Aight people, I am confused and need input. This is what I am trying to do. Reach the <50 grams of carbs per day goal (I am not sure if I count fiber carbs in here, but lets say I do). Get my .7-1 gram of protein per pound of lean body mass. (I had forgotten that it was lean body mass and not total body mass, but now I remember) This should be about 75 grams I think from my last body comp measurement sometime last year. And it is based on goal weight, correct? I weight 65kg approx total body weight. Goal is ... 58 kg. Now that I do this, I have been going high-fat. This is my biggest worry- is high-fat OK? Over the last 5 days my macro ratios have been fat- 60%-75% carbs- 10%-20% and protein- (20% - 40%).
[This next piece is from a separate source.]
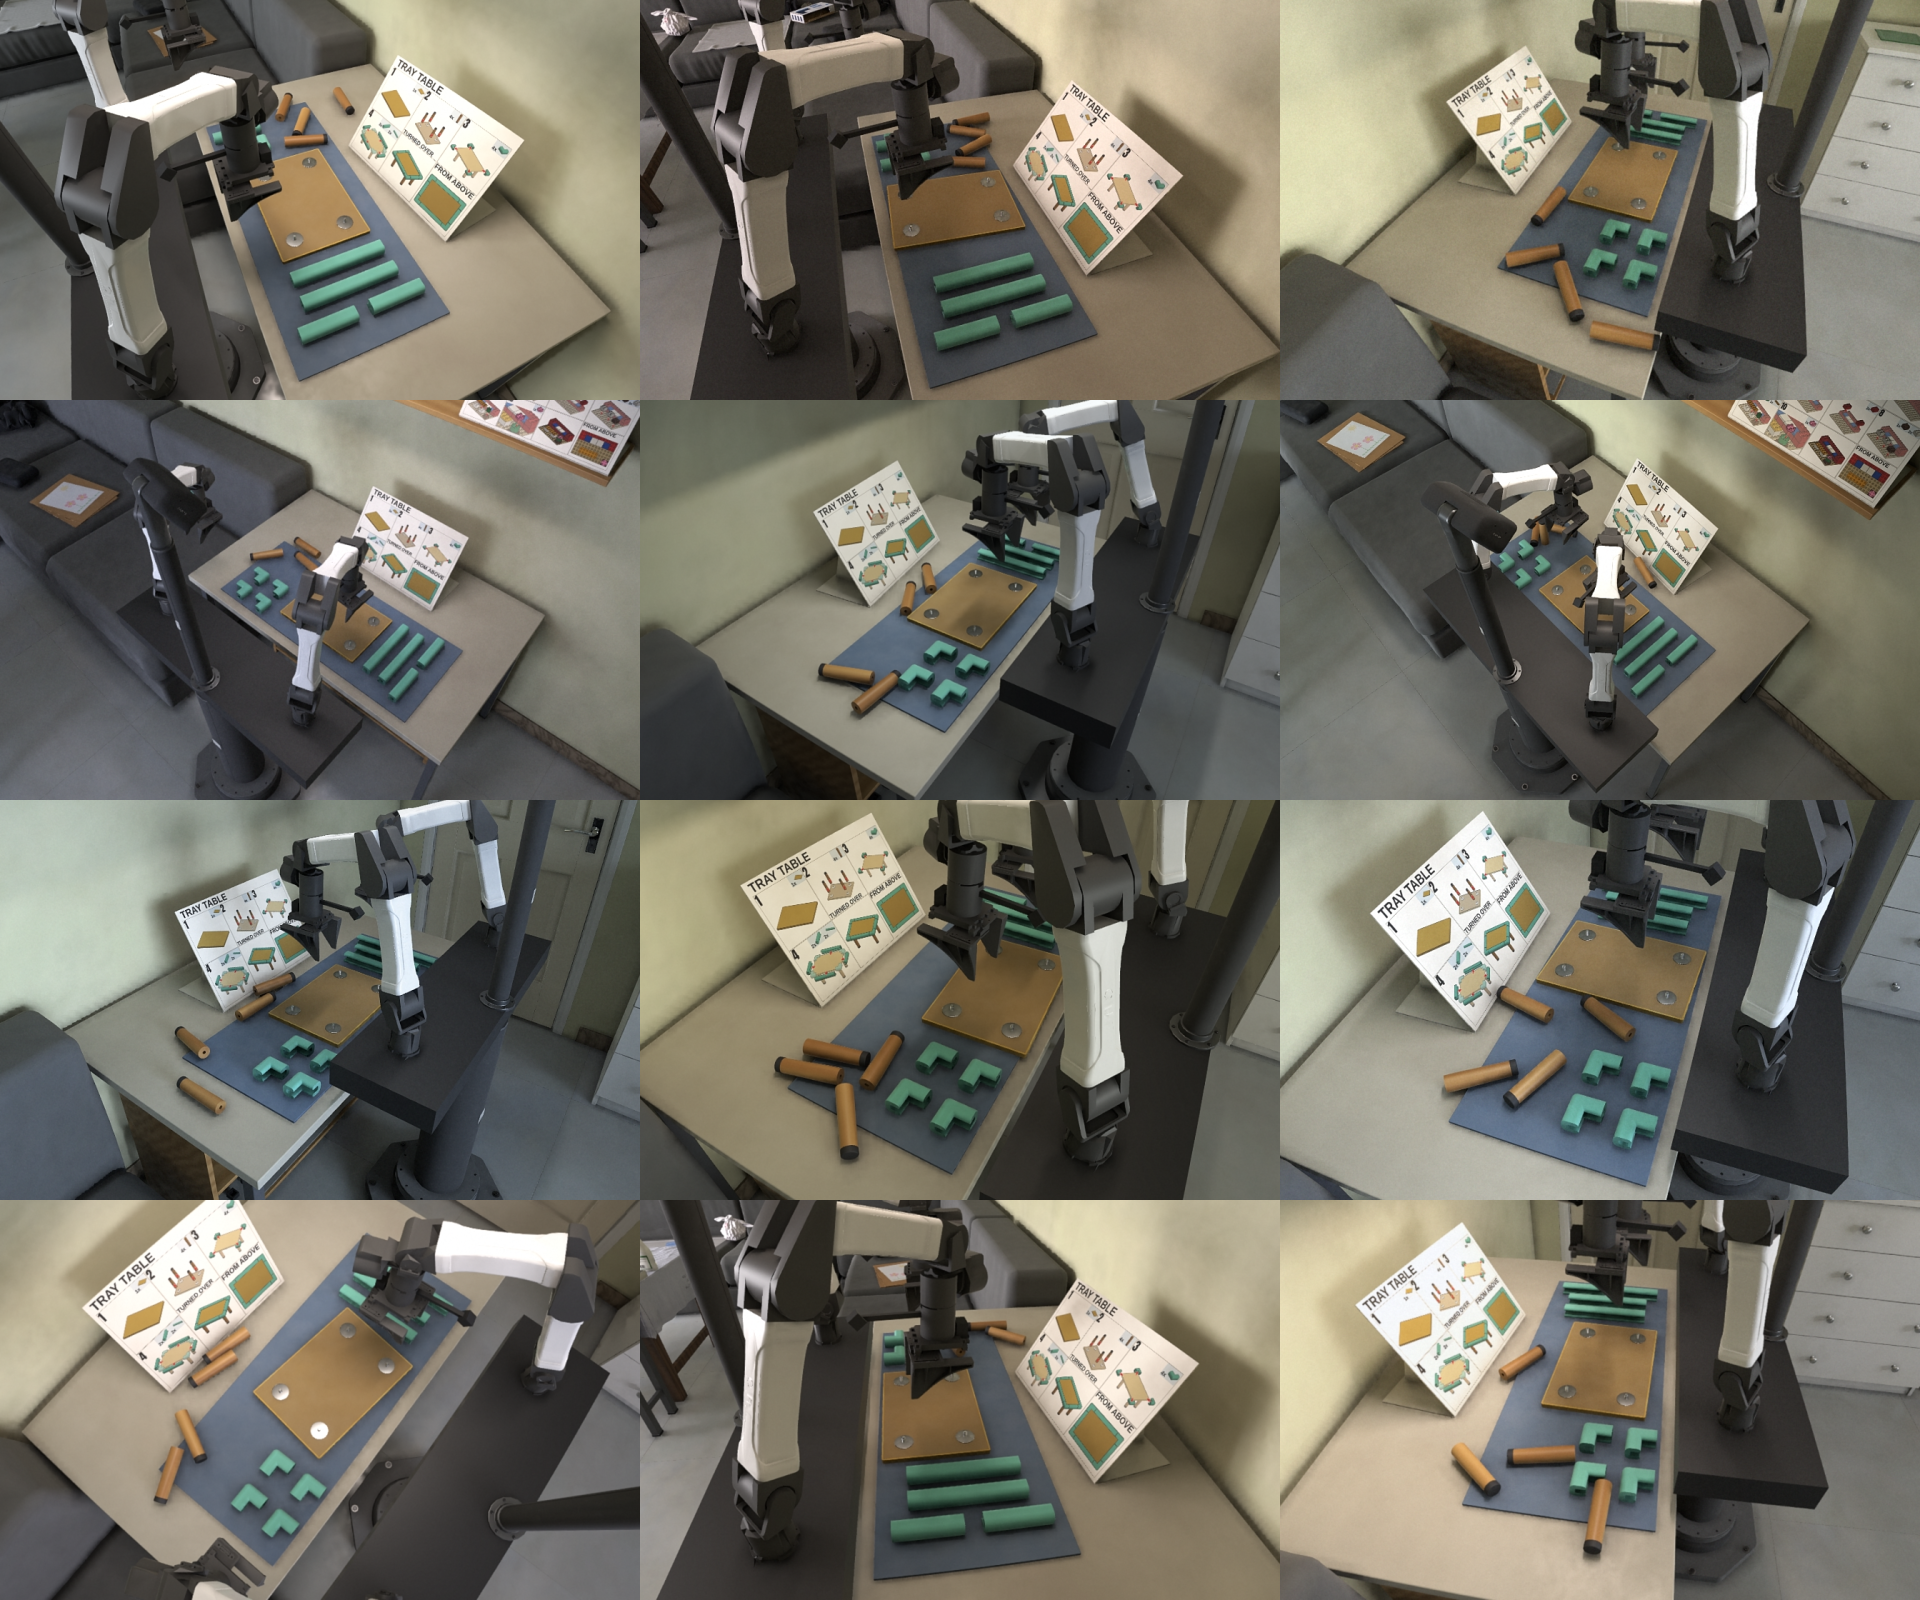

Now I haven't lost any weight yet, but that doesn't bother me seeing as I have been doing it for less than a week and I rather see my body comp change than weight decrease if this happens. With that info here are some specific questions: 1. will high fat diet kill me with fire? 2. with goal of <50 grams carbohydrate per day is this considered low carb and is it low enough to reach ketosis? 3. Is 75 grams of protein the correct goal protein intake for me?
"1. will high fat diet kill me with fire?"
No. Unless by high fat, you mean vegetable or seed oils like soy/corn/canola. Eat meat/fish/eggs - the fat in these is good for you. Coconut oil, macademia nuts, avocado and olive oil are also fine (don't cook with olive oil - use butter/lard/tallow/ghee/coconut oil)
"2. with goal of <50 grams carbohydrate per day is this considered low carb and is it low enough to reach ketosis?"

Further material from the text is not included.